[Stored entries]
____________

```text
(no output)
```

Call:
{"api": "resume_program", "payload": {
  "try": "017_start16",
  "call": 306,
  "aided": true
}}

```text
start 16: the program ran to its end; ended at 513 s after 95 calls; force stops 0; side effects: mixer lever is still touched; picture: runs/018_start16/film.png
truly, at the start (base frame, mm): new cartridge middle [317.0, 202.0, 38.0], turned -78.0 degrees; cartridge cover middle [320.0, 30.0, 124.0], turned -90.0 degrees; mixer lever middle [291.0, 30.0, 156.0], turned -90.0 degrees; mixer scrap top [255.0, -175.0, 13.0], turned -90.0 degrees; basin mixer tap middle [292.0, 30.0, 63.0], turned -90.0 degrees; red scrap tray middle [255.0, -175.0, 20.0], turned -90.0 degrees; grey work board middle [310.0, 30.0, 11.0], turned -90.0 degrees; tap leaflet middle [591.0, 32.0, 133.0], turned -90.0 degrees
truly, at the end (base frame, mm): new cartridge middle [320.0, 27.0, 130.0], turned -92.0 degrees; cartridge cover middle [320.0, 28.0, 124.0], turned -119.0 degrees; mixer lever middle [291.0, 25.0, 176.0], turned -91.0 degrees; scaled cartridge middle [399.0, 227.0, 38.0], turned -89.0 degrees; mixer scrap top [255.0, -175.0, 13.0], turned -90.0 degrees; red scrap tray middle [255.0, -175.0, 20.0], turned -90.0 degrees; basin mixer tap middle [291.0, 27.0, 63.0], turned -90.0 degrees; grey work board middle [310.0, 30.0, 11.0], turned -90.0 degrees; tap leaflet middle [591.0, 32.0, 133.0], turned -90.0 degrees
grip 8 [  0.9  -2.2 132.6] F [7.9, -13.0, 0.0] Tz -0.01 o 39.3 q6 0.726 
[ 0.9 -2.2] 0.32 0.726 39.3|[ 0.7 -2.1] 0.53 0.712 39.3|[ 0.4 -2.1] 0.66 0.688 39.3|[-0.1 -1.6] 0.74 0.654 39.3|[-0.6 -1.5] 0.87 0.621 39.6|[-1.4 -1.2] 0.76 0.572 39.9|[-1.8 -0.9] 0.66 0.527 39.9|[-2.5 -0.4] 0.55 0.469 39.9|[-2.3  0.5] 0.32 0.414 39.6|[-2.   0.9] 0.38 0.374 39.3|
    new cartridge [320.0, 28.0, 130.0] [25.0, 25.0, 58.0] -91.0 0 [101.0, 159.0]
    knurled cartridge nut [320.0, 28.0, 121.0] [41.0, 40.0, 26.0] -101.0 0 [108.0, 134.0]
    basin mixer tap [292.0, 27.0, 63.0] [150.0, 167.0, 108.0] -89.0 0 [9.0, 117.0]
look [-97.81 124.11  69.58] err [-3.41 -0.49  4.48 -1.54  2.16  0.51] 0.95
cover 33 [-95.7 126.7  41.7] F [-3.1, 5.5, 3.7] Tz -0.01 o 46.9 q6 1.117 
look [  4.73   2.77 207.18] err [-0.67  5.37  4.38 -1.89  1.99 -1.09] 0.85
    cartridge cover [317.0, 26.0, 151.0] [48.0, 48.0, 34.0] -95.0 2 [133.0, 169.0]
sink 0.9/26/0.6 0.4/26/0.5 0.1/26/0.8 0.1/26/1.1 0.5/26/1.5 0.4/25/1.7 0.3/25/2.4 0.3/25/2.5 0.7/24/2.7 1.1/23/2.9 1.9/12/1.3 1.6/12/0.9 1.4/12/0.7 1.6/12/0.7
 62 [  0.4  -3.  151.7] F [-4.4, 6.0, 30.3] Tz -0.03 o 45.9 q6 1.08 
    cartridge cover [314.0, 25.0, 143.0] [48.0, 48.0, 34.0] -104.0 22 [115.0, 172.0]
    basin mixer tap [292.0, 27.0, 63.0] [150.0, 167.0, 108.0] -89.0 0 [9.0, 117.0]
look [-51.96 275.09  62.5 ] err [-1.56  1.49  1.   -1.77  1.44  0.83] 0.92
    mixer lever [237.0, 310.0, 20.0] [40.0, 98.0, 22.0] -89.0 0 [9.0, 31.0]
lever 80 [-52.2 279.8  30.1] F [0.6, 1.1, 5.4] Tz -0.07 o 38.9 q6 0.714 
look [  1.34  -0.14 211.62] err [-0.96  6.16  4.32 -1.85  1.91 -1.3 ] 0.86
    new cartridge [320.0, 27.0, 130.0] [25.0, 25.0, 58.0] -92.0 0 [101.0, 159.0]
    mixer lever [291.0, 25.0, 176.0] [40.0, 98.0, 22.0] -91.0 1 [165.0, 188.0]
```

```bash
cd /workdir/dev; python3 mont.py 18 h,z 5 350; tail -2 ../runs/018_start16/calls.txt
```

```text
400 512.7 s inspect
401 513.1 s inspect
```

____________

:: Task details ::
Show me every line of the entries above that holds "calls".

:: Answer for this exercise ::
start 16: the program ran to its end; ended at 513 s after 95 calls; force stops 0; side effects: mixer lever is still touched; picture: runs/018_start16/film.png
cd /workdir/dev; python3 mont.py 18 h,z 5 350; tail -2 ../runs/018_start16/calls.txt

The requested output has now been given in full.